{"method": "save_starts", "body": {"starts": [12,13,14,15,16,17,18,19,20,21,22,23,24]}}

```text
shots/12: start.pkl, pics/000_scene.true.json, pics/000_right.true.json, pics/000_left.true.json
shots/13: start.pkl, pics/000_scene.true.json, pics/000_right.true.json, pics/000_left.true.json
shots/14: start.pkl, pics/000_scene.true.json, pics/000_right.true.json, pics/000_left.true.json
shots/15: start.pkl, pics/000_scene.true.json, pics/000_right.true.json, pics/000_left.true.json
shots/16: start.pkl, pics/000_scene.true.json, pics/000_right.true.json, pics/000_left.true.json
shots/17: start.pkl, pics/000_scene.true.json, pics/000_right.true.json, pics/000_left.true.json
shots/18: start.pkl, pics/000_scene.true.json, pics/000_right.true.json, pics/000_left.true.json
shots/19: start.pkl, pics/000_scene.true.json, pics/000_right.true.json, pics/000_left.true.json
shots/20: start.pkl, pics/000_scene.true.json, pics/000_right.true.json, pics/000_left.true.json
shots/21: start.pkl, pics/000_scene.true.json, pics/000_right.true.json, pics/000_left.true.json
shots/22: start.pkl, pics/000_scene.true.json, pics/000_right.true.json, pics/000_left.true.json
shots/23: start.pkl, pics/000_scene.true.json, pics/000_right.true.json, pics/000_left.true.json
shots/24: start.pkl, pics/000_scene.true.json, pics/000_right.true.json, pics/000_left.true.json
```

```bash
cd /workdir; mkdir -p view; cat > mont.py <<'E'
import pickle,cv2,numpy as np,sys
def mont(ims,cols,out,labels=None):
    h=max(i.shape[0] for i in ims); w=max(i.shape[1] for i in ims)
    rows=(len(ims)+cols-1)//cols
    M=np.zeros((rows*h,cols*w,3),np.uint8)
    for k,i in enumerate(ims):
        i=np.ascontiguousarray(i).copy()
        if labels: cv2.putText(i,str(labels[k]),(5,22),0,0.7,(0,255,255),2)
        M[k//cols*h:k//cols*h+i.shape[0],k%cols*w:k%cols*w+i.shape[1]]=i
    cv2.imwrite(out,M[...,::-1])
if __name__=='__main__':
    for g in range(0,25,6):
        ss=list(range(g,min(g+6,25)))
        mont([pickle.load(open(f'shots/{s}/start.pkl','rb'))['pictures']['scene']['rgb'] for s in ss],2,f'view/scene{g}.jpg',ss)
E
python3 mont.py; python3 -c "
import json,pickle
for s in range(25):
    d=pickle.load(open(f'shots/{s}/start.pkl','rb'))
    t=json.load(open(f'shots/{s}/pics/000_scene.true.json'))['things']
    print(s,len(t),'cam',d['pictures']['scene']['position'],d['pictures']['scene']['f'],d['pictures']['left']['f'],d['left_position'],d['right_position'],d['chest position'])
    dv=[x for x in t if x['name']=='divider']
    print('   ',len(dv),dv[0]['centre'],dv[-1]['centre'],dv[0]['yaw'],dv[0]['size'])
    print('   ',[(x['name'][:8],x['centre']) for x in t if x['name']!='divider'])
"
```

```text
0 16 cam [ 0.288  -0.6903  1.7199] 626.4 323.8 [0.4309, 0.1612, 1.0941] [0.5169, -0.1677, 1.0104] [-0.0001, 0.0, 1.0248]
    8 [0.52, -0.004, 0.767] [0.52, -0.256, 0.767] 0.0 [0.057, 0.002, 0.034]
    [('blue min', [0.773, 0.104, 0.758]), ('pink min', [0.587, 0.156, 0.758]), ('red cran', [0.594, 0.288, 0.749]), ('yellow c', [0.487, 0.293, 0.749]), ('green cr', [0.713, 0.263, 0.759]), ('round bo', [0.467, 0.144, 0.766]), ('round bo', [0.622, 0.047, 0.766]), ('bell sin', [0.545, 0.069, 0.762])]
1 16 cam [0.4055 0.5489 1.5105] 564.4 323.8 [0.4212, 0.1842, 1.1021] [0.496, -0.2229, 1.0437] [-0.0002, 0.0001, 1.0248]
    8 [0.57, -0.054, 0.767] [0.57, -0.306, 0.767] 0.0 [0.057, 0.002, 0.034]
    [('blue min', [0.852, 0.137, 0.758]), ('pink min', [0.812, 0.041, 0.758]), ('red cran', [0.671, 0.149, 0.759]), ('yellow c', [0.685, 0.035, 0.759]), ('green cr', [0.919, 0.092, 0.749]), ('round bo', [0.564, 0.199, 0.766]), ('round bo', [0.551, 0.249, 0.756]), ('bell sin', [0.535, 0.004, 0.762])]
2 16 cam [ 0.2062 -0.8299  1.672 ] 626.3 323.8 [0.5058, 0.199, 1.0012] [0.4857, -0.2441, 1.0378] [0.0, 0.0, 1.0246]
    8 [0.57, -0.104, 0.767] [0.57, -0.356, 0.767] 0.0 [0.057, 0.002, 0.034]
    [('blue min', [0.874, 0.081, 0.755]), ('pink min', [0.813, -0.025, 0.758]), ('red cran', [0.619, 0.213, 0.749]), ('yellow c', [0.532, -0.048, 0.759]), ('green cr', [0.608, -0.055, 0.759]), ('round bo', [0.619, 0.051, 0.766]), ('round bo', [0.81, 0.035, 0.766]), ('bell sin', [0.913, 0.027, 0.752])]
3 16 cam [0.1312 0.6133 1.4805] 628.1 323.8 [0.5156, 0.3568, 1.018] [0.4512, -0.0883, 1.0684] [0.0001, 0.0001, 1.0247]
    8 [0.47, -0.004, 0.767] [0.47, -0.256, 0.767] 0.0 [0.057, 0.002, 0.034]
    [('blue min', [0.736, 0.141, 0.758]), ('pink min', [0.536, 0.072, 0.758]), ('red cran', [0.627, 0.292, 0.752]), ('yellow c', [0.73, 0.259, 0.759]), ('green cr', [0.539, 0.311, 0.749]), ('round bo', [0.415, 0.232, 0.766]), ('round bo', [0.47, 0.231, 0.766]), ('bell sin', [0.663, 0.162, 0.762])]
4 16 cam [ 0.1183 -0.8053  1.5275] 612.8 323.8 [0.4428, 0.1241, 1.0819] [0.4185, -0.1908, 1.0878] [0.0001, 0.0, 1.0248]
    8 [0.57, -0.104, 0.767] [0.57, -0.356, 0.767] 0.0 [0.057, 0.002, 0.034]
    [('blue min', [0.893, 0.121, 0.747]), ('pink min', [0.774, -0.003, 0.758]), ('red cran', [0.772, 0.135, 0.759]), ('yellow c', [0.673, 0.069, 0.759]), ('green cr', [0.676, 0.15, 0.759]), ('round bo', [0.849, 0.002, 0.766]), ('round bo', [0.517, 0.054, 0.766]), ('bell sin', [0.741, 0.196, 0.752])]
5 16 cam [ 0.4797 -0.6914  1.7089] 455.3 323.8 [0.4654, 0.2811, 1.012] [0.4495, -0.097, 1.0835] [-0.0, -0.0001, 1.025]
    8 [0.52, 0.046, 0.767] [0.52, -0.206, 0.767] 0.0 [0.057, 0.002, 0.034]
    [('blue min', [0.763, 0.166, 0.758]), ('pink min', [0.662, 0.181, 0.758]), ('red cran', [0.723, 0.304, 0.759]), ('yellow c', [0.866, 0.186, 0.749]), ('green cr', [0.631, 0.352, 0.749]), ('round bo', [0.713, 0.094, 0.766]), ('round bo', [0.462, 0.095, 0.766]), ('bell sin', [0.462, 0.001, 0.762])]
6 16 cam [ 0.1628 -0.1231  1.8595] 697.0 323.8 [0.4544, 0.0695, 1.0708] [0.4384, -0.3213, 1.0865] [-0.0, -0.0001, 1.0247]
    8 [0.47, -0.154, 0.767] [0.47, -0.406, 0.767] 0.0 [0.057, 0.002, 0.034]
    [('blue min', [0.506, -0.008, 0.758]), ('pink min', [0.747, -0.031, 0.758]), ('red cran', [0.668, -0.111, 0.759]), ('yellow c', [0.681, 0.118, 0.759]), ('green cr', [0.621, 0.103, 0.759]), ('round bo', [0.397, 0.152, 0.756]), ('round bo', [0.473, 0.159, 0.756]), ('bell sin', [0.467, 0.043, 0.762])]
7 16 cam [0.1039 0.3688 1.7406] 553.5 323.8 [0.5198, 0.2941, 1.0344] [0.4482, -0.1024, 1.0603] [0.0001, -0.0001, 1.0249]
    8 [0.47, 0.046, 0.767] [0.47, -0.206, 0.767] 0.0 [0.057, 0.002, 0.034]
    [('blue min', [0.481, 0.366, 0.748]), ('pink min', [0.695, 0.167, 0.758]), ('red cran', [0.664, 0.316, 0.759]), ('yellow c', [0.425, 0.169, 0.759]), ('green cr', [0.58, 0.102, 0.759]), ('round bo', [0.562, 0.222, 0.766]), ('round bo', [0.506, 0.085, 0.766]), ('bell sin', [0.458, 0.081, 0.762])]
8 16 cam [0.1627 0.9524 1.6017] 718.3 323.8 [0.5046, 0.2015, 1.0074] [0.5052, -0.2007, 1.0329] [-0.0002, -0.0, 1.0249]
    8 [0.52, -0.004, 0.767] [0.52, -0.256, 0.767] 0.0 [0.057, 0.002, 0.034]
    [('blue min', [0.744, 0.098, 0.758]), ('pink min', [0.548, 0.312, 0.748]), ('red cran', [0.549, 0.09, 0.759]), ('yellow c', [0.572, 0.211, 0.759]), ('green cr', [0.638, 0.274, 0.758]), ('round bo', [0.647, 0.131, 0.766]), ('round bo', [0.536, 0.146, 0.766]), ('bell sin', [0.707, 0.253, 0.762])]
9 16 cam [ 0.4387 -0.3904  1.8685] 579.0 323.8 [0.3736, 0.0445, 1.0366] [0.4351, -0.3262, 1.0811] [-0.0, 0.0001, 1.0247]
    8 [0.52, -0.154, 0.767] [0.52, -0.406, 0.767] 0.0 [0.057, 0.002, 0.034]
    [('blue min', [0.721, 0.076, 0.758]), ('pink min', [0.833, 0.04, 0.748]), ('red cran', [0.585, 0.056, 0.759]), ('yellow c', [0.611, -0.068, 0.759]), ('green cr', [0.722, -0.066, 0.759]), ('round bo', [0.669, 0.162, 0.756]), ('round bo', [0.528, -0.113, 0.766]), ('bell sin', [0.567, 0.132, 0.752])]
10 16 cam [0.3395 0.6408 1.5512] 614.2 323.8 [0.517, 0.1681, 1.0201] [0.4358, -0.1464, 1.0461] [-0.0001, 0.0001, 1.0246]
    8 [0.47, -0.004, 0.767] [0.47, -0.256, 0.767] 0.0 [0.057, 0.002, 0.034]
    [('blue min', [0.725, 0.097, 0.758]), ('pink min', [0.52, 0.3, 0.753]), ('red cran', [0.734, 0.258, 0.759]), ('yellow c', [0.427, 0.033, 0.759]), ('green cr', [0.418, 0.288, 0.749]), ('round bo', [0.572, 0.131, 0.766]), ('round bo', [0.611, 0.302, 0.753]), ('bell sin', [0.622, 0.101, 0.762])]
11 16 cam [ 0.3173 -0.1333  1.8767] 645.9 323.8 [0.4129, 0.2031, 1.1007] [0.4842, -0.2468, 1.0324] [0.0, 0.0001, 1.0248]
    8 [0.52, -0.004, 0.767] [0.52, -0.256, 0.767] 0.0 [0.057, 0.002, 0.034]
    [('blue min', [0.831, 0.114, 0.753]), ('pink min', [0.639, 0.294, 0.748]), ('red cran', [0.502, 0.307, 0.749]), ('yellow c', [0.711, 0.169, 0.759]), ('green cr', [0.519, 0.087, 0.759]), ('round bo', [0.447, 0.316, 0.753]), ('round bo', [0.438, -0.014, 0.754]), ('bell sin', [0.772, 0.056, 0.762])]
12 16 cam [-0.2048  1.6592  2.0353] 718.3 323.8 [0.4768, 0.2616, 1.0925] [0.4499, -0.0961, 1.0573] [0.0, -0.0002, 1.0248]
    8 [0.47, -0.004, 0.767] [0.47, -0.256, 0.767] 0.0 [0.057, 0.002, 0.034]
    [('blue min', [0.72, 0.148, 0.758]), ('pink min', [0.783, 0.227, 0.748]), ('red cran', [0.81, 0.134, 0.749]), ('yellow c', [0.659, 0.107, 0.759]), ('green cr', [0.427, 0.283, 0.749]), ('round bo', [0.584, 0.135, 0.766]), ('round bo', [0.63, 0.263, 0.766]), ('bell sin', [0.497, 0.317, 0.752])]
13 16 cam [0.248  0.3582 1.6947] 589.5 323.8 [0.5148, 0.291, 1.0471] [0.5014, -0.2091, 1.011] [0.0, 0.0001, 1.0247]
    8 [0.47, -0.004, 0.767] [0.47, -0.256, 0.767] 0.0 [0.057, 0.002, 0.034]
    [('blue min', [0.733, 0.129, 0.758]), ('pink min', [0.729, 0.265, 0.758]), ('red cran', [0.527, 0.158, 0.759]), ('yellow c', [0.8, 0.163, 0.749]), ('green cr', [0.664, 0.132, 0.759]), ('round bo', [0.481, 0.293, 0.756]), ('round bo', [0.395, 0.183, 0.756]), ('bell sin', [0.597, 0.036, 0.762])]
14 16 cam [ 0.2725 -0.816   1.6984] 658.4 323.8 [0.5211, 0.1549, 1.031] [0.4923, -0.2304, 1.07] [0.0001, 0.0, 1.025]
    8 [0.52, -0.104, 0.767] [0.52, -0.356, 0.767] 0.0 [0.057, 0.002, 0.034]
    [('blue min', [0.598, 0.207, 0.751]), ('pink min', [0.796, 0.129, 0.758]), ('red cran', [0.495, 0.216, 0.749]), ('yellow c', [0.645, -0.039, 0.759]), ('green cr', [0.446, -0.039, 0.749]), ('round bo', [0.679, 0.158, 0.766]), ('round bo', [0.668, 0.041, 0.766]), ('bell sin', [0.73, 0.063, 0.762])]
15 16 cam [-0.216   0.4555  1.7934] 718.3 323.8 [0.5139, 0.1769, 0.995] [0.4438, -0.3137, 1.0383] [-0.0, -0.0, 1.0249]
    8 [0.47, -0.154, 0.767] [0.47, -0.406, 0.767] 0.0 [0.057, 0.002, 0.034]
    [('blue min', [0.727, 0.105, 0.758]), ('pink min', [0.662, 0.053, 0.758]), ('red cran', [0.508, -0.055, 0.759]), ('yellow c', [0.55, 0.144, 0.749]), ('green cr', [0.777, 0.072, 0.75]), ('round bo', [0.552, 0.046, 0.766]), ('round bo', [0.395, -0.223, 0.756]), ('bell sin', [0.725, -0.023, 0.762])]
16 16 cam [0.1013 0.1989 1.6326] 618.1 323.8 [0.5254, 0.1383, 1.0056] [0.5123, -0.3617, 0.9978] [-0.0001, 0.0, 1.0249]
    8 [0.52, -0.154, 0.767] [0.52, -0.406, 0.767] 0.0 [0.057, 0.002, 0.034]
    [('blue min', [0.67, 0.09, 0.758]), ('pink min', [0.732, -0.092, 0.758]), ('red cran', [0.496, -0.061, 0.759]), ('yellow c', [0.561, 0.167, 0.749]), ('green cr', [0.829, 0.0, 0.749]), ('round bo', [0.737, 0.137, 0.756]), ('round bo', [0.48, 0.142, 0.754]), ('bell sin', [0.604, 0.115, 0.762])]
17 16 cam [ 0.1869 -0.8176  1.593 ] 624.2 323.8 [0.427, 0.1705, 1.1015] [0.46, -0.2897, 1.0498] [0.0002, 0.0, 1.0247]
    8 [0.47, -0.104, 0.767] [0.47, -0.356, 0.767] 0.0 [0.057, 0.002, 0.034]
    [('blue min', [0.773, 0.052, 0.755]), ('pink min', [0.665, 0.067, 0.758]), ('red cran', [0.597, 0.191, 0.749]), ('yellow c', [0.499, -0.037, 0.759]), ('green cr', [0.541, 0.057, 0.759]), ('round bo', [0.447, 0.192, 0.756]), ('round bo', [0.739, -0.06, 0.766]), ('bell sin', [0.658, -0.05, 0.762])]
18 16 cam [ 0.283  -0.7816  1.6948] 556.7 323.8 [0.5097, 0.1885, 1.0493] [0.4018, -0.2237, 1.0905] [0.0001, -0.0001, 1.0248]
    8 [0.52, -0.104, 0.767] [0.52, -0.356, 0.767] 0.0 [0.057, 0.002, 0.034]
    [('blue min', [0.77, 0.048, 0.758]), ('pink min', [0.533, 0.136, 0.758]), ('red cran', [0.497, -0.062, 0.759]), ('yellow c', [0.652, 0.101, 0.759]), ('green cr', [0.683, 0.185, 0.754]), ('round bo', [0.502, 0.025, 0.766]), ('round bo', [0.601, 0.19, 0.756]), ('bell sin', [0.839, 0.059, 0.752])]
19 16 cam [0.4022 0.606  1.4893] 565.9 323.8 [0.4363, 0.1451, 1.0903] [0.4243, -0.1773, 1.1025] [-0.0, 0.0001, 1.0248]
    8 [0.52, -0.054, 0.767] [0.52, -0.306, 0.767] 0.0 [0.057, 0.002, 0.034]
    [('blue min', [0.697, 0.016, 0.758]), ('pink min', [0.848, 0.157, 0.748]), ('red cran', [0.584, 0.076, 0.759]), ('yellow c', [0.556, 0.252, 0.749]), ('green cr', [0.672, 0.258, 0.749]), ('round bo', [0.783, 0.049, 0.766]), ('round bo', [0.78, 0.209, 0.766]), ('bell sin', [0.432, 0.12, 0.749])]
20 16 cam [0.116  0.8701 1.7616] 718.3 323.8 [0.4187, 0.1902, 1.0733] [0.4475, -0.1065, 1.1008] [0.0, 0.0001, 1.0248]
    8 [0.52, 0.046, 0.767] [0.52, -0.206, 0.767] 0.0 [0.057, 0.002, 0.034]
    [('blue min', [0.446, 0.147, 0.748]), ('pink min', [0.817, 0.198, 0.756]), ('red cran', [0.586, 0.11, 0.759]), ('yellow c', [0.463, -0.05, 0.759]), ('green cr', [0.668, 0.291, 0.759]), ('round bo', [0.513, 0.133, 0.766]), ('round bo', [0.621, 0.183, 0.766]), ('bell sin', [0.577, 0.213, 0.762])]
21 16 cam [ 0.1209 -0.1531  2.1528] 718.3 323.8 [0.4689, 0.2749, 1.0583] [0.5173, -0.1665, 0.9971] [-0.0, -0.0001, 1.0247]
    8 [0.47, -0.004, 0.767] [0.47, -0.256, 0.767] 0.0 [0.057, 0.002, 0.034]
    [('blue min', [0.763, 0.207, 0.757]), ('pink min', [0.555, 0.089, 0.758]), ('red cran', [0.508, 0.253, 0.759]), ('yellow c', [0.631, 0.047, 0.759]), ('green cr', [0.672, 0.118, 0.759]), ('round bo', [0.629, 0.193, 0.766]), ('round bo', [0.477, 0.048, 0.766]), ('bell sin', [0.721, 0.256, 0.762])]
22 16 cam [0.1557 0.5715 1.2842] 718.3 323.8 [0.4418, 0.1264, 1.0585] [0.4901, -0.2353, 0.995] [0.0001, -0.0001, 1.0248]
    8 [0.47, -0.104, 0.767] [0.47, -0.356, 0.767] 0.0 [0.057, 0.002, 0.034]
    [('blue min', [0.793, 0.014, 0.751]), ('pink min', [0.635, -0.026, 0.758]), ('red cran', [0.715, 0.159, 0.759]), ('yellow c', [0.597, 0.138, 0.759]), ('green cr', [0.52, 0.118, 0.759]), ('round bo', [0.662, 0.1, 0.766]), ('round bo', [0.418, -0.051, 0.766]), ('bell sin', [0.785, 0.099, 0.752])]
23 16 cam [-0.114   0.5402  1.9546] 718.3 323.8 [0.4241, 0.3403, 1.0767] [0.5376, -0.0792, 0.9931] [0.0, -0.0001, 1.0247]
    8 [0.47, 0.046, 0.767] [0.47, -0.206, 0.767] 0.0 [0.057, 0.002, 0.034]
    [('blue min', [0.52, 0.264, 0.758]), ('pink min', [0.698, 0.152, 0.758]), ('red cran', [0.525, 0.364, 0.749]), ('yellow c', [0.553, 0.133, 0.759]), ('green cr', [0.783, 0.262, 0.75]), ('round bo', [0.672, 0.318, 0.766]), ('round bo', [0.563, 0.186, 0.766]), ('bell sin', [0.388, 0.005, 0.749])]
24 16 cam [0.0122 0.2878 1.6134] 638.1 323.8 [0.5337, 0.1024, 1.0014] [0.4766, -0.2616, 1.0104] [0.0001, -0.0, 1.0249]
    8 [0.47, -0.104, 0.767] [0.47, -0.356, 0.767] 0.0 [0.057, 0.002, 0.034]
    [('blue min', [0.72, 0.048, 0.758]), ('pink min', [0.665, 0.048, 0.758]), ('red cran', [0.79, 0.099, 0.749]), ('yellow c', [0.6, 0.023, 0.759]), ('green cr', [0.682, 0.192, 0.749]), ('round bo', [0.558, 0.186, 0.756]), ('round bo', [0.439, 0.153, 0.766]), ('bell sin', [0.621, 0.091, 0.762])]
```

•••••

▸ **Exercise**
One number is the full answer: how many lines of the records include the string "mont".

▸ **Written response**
4